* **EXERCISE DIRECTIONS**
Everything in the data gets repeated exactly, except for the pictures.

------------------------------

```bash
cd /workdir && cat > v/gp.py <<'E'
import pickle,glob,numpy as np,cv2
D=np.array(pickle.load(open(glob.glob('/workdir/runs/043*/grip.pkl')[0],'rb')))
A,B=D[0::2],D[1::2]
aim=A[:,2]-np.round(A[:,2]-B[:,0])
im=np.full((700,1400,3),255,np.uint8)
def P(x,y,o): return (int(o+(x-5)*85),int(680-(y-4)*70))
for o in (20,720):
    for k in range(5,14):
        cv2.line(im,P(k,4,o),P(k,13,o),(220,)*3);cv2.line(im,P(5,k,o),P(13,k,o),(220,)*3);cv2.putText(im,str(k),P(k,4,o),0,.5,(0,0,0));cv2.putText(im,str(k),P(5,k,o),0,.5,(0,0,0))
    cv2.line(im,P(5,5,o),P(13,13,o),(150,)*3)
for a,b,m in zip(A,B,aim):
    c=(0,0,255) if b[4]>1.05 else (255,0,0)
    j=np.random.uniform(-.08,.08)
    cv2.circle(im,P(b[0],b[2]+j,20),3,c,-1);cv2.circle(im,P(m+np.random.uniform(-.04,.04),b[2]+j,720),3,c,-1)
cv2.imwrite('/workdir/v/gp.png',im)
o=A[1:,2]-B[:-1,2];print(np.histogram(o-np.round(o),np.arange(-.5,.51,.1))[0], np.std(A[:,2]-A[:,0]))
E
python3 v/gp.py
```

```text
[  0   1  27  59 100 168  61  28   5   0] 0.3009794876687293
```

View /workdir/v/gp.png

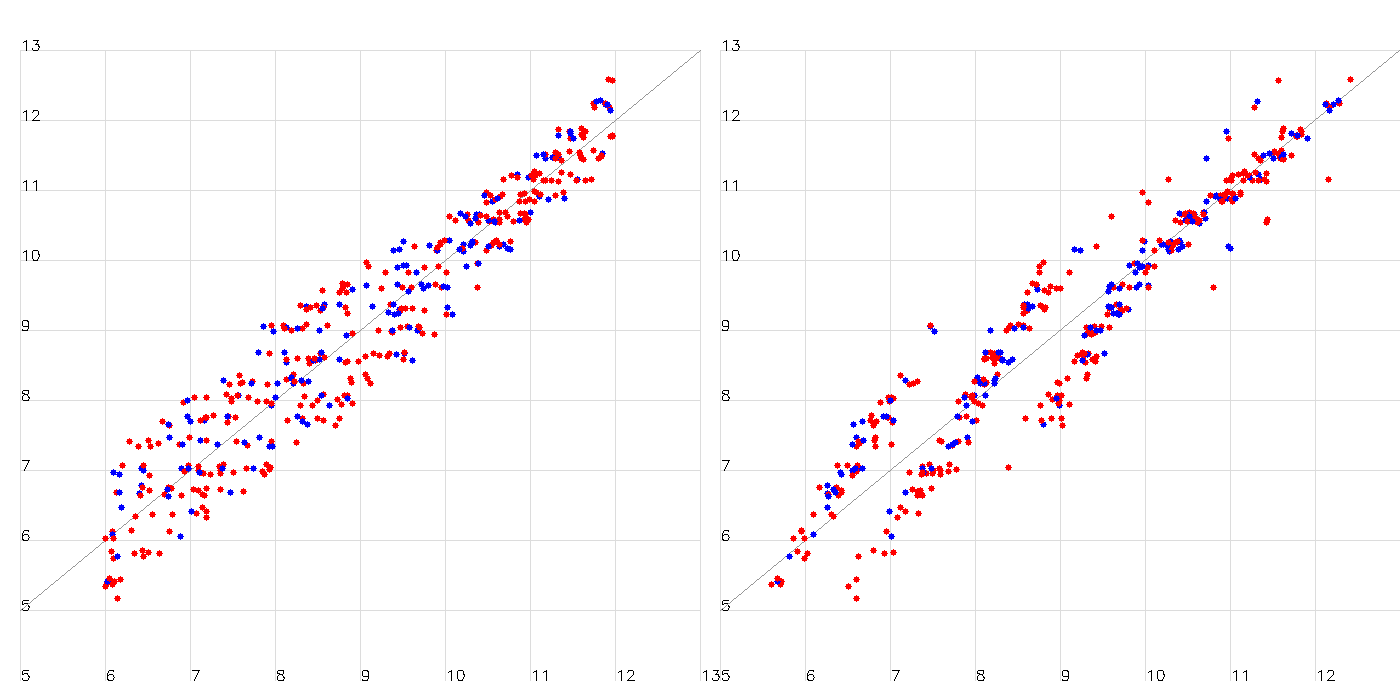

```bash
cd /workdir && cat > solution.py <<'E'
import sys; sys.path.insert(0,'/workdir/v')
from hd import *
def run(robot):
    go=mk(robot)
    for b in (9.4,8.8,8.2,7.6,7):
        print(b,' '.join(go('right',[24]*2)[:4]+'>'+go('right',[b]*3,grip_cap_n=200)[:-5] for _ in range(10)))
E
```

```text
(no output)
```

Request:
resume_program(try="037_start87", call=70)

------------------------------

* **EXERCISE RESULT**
```bash
cd /workdir && cat > v/gp.py <<'E'
import pickle,glob,numpy as np,cv2
D=np.array(pickle.load(open(glob.glob('/workdir/runs/043*/grip.pkl')[0],'rb')))
A,B=D[0::2],D[1::2]
aim=A[:,2]-np.round(A[:,2]-B[:,0])
im=np.full((700,1400,3),255,np.uint8)
def P(x,y,o): return (int(o+(x-5)*85),int(680-(y-4)*70))
for o in (20,720):
    for k in range(5,14):
        cv2.line(im,P(k,4,o),P(k,13,o),(220,)*3);cv2.line(im,P(5,k,o),P(13,k,o),(220,)*3);cv2.putText(im,str(k),P(k,4,o),0,.5,(0,0,0));cv2.putText(im,str(k),P(5,k,o),0,.5,(0,0,0))
    cv2.line(im,P(5,5,o),P(13,13,o),(150,)*3)
for a,b,m in zip(A,B,aim):
    c=(0,0,255) if b[4]>1.05 else (255,0,0)
    j=np.random.uniform(-.08,.08)
    cv2.circle(im,P(b[0],b[2]+j,20),3,c,-1);cv2.circle(im,P(m+np.random.uniform(-.04,.04),b[2]+j,720),3,c,-1)
cv2.imwrite('/workdir/v/gp.png',im)
o=A[1:,2]-B[:-1,2];print(np.histogram(o-np.round(o),np.arange(-.5,.51,.1))[0], np.std(A[:,2]-A[:,0]))
E
python3 v/gp.py
```

```text
[  0   1  27  59 100 168  61  28   5   0] 0.3009794876687293
```

View /workdir/v/gp.png


```bash
cd /workdir && cat > solution.py <<'E'
import sys; sys.path.insert(0,'/workdir/v')
from hd import *
def run(robot):
    go=mk(robot)
    for b in (9.4,8.8,8.2,7.6,7):
        print(b,' '.join(go('right',[24]*2)[:4]+'>'+go('right',[b]*3,grip_cap_n=200)[:-5] for _ in range(10)))
E
```

```text
(no output)
```

Request:
resume_program(try="037_start87", call=70)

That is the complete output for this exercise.